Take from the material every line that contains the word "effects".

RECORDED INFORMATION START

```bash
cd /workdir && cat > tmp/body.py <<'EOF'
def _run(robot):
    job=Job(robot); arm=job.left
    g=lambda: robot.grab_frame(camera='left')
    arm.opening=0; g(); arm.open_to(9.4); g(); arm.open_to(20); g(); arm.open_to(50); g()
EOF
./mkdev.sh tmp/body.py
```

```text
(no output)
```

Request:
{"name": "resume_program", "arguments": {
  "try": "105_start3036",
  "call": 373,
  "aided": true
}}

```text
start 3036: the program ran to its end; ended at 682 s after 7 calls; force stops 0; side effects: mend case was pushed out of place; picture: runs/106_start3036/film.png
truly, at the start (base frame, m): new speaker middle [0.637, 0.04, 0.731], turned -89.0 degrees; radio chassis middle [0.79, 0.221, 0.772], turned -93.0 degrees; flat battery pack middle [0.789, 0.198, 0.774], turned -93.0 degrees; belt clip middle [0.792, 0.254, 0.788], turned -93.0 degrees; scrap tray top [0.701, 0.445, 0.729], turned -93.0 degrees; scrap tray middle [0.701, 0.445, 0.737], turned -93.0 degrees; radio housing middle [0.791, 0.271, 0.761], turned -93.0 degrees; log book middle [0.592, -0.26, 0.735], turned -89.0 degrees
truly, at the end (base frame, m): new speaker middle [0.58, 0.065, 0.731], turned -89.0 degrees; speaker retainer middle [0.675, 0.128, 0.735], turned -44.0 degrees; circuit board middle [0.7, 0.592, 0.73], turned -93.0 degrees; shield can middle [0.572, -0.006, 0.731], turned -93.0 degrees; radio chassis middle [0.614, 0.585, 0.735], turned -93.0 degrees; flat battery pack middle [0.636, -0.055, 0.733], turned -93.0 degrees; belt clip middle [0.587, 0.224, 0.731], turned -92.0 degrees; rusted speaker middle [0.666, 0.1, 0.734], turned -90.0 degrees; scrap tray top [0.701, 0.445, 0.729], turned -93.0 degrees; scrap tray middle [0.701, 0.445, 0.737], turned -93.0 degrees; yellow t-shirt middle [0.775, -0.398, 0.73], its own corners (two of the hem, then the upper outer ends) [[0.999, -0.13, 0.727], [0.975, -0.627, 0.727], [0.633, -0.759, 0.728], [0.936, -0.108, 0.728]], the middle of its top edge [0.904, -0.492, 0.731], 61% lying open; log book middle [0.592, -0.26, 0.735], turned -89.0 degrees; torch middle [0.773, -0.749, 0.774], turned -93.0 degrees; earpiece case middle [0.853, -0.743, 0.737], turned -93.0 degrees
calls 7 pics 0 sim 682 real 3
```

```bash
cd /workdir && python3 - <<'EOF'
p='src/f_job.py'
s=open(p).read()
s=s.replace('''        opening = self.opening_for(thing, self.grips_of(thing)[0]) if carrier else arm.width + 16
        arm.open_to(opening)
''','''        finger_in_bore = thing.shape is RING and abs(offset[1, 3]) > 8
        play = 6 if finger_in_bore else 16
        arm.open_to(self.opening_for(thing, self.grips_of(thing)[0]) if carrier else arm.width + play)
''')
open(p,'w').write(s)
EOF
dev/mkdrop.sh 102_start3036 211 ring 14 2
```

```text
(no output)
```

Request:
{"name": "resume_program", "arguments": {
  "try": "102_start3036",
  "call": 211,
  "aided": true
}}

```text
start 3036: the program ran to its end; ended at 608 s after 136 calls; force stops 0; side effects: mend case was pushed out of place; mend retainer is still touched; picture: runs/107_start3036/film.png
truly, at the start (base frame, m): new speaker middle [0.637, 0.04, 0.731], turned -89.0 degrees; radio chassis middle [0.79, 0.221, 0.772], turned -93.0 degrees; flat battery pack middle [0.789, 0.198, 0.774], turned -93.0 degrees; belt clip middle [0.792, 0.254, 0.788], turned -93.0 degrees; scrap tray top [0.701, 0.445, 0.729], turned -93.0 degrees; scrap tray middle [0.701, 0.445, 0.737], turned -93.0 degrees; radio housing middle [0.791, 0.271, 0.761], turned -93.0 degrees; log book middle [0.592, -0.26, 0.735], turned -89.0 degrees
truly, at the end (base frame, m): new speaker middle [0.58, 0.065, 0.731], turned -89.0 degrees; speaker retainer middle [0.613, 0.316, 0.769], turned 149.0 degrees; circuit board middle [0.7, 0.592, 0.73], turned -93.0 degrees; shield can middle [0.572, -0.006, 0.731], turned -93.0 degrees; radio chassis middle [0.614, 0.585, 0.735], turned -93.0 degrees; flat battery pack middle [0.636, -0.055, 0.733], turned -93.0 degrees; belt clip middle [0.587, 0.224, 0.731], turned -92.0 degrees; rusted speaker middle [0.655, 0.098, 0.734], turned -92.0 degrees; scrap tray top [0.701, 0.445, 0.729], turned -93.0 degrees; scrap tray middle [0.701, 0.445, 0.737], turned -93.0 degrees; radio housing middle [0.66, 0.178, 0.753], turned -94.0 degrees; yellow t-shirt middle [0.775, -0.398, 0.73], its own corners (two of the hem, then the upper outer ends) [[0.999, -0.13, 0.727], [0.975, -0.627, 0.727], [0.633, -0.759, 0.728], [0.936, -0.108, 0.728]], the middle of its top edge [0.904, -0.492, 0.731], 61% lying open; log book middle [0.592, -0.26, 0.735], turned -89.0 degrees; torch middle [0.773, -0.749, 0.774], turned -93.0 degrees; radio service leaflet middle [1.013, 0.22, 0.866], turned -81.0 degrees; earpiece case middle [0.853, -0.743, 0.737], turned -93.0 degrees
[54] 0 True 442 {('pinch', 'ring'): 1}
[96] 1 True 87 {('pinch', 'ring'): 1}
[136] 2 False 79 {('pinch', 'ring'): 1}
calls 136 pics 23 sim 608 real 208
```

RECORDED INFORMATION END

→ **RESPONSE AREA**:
start 3036: the program ran to its end; ended at 682 s after 7 calls; force stops 0; side effects: mend case was pushed out of place; picture: runs/106_start3036/film.png
start 3036: the program ran to its end; ended at 608 s after 136 calls; force stops 0; side effects: mend case was pushed out of place; mend retainer is still touched; picture: runs/107_start3036/film.png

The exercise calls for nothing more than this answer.